Acceptance

You don’t need to get rid of pain to live a meaningful life.

Lisa Olivera (IG @_lisaolivera)

I read that quote last night on IG, and it is the most truest wisdom I have read in a long time.

Do you ever have those moments where you just go–YES. THIS. This is the exact thing I needed to hear and that’s all I needed to get through today? Maybe it was the exact thing I needed to get through, period. That quote was the message. It has carried me through since I read it.

What a novel concept, that we aren’t here to GET RID of the pain. We can instead cultivate awareness. We can cultivate attention. We can cultivate self-awareness and acceptance of the pain. That kinda sounds like the stages of grief, don’t you think? Acceptance is the part where you’ve integrated the pain, and can start to heal. You have accepted that the pain is part of you now.

I don’t know about you, but that one really has gotten me thinking. Olivera says in her post…which you should read from the source, that “where did you get the idea that the goal of healing was to get rid of...?”

HO. LY. COW.

My friends, this has given me a new framework. It’s so simple, but major paradigm shift.

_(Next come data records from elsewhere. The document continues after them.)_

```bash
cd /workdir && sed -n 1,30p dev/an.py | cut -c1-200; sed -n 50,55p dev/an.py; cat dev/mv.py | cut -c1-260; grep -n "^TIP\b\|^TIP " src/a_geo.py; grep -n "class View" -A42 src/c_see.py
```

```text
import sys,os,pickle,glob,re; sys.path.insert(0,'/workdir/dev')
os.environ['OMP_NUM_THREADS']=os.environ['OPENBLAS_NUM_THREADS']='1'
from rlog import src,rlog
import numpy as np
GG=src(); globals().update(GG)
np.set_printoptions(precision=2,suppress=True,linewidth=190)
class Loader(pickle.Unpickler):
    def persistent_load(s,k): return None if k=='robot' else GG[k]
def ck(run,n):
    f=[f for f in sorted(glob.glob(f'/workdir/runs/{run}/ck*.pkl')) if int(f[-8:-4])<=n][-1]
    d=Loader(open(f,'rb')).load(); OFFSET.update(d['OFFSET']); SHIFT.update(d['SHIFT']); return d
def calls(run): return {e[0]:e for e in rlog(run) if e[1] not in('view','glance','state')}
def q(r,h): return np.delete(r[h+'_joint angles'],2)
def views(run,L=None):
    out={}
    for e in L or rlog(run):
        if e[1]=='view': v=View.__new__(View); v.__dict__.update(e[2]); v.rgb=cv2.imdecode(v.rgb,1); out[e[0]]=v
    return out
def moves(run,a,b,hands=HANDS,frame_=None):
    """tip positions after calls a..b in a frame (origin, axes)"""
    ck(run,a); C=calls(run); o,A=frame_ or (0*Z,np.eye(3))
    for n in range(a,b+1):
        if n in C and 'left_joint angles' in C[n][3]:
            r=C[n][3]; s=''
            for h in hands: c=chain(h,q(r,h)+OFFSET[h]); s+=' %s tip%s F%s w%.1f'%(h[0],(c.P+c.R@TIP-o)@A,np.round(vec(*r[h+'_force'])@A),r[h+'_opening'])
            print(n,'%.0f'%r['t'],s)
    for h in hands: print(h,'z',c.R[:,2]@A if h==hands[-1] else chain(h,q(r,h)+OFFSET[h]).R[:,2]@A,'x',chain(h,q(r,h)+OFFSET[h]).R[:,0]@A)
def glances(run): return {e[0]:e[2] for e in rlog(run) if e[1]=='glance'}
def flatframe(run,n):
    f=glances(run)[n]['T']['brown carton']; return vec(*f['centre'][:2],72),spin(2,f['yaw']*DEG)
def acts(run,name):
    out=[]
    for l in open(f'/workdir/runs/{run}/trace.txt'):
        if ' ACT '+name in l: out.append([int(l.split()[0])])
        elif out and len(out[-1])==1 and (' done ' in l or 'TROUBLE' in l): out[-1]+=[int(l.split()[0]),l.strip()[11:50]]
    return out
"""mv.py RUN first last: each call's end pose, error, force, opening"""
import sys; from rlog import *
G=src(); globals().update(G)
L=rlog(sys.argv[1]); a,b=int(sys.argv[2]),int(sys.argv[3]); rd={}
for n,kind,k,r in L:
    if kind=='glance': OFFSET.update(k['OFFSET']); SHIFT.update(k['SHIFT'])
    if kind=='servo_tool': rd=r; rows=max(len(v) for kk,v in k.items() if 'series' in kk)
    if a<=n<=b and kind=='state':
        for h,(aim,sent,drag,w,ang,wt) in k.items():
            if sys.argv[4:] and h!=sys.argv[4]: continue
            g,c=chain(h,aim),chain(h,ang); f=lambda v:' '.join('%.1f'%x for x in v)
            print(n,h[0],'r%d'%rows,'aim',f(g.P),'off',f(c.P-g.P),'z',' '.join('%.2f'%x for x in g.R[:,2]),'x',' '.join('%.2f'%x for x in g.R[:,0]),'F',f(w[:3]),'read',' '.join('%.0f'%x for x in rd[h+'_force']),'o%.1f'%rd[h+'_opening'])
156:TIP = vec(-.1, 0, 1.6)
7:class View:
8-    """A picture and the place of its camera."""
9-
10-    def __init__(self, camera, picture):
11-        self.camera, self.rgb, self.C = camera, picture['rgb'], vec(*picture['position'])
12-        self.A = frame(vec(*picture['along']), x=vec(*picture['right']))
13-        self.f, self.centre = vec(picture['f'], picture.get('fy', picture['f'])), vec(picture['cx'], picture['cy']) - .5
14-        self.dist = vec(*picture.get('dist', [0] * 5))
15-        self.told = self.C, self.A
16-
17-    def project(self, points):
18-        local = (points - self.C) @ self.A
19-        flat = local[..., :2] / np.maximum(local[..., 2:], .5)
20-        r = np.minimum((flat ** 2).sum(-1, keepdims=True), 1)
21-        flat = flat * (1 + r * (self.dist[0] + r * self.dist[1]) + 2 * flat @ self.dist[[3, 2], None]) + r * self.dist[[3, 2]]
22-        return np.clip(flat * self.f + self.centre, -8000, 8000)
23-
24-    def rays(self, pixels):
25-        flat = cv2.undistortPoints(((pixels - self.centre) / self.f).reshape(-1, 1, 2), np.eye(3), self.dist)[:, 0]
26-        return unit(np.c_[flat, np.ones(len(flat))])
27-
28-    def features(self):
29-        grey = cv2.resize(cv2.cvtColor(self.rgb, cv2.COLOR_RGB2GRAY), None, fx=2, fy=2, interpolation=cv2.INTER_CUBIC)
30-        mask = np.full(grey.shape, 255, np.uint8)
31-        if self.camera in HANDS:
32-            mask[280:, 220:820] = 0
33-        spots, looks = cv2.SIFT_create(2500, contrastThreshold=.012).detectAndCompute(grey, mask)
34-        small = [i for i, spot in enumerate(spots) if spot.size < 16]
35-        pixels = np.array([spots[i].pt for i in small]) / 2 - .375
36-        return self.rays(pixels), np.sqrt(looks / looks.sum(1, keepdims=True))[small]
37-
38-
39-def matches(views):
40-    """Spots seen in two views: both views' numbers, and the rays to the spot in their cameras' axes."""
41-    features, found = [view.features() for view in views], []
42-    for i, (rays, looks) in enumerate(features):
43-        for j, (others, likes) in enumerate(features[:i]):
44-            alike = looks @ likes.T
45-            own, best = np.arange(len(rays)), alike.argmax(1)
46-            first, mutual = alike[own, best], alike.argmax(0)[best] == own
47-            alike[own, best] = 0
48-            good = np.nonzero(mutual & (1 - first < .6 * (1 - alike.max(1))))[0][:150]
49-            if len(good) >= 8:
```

I remember in my 30s thinking that I HAD TO JUST POWER THROUGH all painful things and DEAL WITH THEM UNTIL THEY WERE HEALED. My therapist(s) back then all suggested that it’s okay to do things that are joyful and don’t focus on the “problems,” but I didn’t get it. I thought that was like living in denial. I thought I had to power through, and eventually my efforts would be rewarded. I guess, this era, post college and post-first Master’s, I had that “just get it done” methodology thoroughly ingrained in me. I had a lot of shit to deal with in my 30s, as most humans do. I had two young children. My dad died. My marriage hit its first major speed bump. I was professionally underwhelmed, underpaid, and under-resourced. I was exhausted. I had massive growing pains.

I’m thinking back to that time now, and want to hug myself. I had such a poor tortured heart. I wanted so badly to just be good at everything. I wanted everyone to be happy all the time, especially myself, and I tried to fix everything to no avail. I didn’t understand why things didn’t make sense to me all the time, and I didn’t understand why I was so hurt by communicating with people that didn’t “get” me. I was the epitome of my most intensely saddened anxious bunny self, because I believed in the fairy tale, and as Glennon Doyle says, I believed in the Disney Princess ideal.

The height of my darkest anxious 30s decade moments is when I finally found anti-anxiety meds thanks to a great therapist. I have been on them ever since. (Thank you.)

I got my first teaching school age gig at 36. From then on, teaching and educational research has led me to more breakthroughs in mental health than psychology research and therapy has. So I entered therapy after that with different vocabulary, and it guided the way the work went. I thought about it from the “yes the trauma happened” as well as “what is going WELL?” One of my biggest personal therapeutic advances has been to learn “what will I do today.tomorrow.next week. to honor the things that feel good and go well?” A kind of focusing on the good, I’d say.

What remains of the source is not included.